Ночью их позвали к Семашко: Мирону стало хуже. Помимо того, что сильно распухли и почернели ноги, у него началась жестокая лихорадка. Его уложили на теплую лежанку, прикрыли кожухом, но ему все равно было холодно, от озноба зуб на зуб не попадал. И сын, и жена, и две маленькие дочурки не отходили от больного.
Губы его пересохли, глаза горели страшной болью. Видно, болело у него не только тело, но и душа. Он метался на облупленной, давно не беленной лежанке и ежеминутно просил пить. Феодосия и дети подавали ему глиняную кружку, и он пил, стуча о нее зубами.
Когда Семен Палий, Арсен и Савва остановились у изголовья, Мирон открыл глаза, слабо улыбнулся.
– Помираю я, – послышался его тихий голос. – Доконали меня проклятые янычары… Доконали, черт их побери!

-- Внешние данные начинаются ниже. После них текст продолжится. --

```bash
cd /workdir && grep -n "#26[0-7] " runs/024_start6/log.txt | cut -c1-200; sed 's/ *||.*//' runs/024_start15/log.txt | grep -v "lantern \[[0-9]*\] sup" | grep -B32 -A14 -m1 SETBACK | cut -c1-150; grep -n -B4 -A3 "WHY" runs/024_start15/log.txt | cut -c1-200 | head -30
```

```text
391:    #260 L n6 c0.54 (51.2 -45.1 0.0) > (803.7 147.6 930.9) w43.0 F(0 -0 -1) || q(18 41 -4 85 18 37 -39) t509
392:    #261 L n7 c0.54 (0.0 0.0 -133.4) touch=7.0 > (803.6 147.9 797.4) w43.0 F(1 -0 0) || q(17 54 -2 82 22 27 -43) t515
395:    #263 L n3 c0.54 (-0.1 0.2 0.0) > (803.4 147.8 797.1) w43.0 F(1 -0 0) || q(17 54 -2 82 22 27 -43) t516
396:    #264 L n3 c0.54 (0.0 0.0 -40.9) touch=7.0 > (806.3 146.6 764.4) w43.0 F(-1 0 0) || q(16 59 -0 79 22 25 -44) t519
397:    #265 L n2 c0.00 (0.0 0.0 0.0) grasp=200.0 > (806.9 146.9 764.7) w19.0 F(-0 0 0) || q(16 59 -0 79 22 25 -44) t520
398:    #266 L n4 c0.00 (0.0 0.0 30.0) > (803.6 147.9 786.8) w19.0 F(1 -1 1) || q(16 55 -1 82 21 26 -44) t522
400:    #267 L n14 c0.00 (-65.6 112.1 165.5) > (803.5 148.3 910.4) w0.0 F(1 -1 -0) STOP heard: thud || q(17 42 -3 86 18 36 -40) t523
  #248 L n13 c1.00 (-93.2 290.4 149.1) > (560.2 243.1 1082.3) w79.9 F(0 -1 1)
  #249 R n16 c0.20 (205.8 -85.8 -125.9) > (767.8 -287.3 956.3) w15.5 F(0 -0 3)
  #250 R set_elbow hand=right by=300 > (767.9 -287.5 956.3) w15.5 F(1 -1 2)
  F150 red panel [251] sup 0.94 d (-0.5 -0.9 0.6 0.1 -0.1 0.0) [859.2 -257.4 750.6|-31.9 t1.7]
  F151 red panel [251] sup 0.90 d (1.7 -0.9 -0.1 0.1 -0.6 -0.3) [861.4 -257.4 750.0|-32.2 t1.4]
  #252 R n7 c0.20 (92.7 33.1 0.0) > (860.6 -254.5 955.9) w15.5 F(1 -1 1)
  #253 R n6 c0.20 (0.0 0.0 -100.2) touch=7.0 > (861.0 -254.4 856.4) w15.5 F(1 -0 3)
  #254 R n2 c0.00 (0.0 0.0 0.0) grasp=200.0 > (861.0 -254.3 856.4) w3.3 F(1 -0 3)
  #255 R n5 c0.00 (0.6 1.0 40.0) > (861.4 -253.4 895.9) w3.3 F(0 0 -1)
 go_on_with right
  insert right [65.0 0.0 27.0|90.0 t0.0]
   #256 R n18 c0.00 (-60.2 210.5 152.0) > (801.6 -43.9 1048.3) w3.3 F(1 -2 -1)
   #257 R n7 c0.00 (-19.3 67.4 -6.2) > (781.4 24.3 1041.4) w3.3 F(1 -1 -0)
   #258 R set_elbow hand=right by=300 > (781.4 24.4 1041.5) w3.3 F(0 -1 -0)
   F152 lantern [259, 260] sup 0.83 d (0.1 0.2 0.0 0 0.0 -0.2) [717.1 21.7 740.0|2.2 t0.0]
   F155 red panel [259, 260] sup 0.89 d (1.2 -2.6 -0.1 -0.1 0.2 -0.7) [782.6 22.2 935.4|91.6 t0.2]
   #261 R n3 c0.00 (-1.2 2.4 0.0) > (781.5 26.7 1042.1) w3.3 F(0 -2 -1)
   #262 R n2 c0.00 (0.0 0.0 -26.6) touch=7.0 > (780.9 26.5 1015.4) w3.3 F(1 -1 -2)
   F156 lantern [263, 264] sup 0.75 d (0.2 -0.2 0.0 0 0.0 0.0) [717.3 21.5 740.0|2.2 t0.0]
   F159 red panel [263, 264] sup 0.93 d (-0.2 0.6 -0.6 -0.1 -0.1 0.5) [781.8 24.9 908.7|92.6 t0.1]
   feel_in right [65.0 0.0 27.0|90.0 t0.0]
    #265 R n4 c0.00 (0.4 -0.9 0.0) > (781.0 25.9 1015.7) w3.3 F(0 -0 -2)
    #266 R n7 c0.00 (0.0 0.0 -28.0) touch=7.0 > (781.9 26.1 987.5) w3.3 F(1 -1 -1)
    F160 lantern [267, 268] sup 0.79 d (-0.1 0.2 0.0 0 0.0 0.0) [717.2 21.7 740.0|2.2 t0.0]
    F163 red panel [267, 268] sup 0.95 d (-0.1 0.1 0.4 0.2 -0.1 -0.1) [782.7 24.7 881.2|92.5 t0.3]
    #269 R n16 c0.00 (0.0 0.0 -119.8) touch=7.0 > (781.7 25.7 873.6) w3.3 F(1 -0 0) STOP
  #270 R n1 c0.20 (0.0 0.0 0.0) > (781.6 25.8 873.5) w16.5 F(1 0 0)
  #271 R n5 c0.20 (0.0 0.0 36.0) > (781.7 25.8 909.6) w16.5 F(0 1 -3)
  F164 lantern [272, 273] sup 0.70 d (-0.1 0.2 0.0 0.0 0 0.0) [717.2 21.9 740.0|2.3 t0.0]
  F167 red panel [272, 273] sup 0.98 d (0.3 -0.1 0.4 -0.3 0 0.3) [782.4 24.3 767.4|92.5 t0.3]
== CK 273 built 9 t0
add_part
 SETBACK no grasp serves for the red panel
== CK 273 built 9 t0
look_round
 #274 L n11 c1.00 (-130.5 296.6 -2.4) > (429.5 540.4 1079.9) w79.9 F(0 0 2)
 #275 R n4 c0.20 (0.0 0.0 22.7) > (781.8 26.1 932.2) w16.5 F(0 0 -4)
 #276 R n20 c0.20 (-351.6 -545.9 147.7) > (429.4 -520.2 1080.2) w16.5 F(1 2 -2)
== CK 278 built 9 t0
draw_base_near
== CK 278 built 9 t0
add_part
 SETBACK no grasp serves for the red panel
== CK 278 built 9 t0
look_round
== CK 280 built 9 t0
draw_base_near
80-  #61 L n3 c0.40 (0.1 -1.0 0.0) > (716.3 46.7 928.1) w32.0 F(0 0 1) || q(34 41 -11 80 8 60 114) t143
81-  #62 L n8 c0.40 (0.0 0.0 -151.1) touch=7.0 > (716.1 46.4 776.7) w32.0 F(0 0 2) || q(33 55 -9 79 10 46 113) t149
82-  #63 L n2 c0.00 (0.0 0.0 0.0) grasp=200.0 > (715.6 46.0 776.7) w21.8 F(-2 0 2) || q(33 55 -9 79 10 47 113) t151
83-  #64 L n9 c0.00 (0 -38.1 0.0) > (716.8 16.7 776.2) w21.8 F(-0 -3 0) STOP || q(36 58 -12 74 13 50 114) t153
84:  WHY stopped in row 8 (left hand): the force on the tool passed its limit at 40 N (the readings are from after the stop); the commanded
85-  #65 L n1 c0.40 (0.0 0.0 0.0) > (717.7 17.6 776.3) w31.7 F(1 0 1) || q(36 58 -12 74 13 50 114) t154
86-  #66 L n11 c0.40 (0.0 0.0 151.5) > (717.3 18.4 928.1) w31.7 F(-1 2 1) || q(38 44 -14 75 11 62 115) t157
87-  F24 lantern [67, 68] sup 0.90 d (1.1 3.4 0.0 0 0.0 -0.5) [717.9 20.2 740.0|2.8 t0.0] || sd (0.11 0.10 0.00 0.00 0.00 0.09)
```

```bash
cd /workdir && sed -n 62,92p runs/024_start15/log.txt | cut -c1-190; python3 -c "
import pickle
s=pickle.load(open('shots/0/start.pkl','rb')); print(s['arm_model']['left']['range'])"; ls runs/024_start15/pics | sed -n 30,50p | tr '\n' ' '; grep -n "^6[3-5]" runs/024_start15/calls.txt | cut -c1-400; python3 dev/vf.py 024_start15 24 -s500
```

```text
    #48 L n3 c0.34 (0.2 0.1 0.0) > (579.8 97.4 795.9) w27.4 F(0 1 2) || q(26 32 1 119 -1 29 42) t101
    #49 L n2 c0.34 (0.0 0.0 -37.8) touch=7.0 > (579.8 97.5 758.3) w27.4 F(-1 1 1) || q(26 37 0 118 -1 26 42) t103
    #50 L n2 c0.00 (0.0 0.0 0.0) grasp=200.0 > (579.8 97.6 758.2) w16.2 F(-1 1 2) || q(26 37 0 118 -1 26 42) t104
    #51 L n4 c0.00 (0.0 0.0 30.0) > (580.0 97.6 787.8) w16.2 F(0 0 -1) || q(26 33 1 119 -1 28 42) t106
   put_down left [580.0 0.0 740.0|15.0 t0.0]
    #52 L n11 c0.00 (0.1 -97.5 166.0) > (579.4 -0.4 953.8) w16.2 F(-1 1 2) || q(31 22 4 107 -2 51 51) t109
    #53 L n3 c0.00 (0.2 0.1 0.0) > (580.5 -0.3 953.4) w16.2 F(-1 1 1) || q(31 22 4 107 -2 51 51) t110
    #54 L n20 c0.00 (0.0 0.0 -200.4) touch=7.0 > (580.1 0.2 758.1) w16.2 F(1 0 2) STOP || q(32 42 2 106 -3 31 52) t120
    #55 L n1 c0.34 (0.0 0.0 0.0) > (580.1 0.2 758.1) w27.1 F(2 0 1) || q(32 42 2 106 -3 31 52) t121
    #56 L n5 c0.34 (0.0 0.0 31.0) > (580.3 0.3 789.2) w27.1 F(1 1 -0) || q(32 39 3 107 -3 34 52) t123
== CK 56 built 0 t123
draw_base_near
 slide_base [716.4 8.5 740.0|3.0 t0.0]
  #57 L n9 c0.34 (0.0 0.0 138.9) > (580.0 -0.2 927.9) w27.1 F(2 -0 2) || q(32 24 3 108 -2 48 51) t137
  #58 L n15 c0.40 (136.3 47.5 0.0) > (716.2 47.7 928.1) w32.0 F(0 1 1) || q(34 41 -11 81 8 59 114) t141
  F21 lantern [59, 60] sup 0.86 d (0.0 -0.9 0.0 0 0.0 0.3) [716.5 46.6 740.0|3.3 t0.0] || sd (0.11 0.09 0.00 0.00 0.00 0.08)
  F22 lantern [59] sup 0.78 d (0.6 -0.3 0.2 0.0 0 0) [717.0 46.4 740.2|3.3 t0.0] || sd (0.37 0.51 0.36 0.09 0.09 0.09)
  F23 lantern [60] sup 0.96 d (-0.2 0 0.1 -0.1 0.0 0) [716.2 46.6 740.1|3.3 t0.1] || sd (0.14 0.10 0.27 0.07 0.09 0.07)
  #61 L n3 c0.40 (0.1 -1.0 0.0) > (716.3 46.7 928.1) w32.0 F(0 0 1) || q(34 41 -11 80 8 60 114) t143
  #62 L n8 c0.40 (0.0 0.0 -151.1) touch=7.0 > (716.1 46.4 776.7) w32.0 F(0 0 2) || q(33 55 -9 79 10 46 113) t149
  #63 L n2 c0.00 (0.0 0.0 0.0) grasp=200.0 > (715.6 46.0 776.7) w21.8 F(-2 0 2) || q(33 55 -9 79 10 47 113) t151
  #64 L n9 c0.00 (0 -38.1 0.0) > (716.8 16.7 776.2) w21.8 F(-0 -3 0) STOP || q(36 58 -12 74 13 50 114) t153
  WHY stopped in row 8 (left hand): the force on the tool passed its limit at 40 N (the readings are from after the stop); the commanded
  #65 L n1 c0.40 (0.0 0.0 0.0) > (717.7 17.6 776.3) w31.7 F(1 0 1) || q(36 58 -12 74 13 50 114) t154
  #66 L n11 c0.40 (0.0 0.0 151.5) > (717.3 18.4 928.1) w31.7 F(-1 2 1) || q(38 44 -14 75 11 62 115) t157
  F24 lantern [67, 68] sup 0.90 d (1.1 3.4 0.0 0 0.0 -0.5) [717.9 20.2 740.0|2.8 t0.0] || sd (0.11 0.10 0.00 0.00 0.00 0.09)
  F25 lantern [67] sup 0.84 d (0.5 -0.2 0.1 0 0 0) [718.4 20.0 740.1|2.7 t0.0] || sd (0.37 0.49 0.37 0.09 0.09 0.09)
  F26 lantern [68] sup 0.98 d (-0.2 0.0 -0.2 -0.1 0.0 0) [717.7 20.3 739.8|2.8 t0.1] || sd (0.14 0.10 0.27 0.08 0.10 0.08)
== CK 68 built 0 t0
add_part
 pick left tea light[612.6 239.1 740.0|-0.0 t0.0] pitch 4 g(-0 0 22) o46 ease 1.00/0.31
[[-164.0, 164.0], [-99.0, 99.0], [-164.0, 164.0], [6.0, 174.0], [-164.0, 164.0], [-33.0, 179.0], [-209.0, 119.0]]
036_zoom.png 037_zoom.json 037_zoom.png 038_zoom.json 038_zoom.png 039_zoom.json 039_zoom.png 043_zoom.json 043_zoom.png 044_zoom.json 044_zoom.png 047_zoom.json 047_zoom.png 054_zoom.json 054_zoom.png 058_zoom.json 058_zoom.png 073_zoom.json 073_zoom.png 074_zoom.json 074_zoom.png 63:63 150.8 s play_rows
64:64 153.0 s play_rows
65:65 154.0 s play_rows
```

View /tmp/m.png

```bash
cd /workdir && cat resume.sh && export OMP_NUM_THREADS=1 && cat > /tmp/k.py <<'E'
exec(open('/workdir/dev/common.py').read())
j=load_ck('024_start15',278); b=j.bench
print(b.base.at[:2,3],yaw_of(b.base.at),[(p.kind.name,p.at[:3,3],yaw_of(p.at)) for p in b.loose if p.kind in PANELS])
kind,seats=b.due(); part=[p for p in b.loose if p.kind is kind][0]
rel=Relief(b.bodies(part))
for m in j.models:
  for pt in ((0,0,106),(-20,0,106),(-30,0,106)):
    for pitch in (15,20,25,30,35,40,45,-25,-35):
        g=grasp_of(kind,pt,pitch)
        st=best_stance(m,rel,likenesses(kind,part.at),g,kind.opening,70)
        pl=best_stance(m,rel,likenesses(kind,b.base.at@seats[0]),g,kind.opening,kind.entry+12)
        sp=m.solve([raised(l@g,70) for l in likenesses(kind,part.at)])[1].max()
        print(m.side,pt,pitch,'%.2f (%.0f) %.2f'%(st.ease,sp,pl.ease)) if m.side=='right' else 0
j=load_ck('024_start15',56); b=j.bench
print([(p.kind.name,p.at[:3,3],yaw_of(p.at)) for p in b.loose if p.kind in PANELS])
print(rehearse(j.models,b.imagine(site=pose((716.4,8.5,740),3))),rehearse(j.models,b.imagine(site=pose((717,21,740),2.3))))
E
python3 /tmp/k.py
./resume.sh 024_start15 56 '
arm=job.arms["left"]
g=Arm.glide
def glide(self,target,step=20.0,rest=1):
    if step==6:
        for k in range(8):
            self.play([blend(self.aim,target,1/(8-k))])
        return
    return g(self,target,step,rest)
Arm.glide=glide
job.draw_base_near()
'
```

Спасибо тебе, Семен, друг мой давний, за то, что с друзьями вызволил, спас меня… За то, что помру я не в смрадной яме, а на руках у любимой Феодосии и деток дорогих… Спасибо вам, друзья.
Казаки печально стояли возле больного. Чем могли они помочь ему? Ведь смерть витала над ним и тень ее уже коснулась лица.
Отдохнув и собравшись с силами, Мирон пристально посмотрел на жену с детьми и голосом, не терпящим возражения, приказал:
– Феодосия, выйди с детьми на минуту! Я должен сказать кое-что Семену и его другу… А также Савве…
Феодосия и дети вышли. Мирон немного помолчал, потом протянул руку Палию:
– Семен, друг, дни мои сочтены, и не сегодня-завтра я предстану перед Богом. Помирать мне не страшно. Жаль только так рано расставаться с белым светом… Но и это пустое!.. Мучит меня лишь мысль: как жить Феодосии с малыми детьми? Пропадут они одни… Знаю, Савва будет помогать, он добрый… Но у него своя семья…
– Зачем об этом думать, брат? Даст Бог, не помрешь, – постарался утешить больного Палий. – И не год, и не два побродишь еще по свету!
– Э, братик, чует моя душа, что и этой весны уже не увижу. Вот лучше послушай, что я тебе скажу…
– Говори.
– Семен, пообещай, что после моей смерти ты не оставишь на произвол судьбы жену и детей моих… Возьми их под свою опеку… Ты вдовец, я знаю… И тебе, еще не старому человеку, тоже нужен домашний уголок и заботливые женские руки. Поверь мне, лучшей женщины, чем Феодосия, на всей Украине не сыщешь… Так поженитесь, если, конечно, она захочет, и будьте счастливы!
– Мирон, о чем ты говоришь?! – воскликнул потрясенный Палий. – Ты еще живой. И мы надеемся, будешь жить.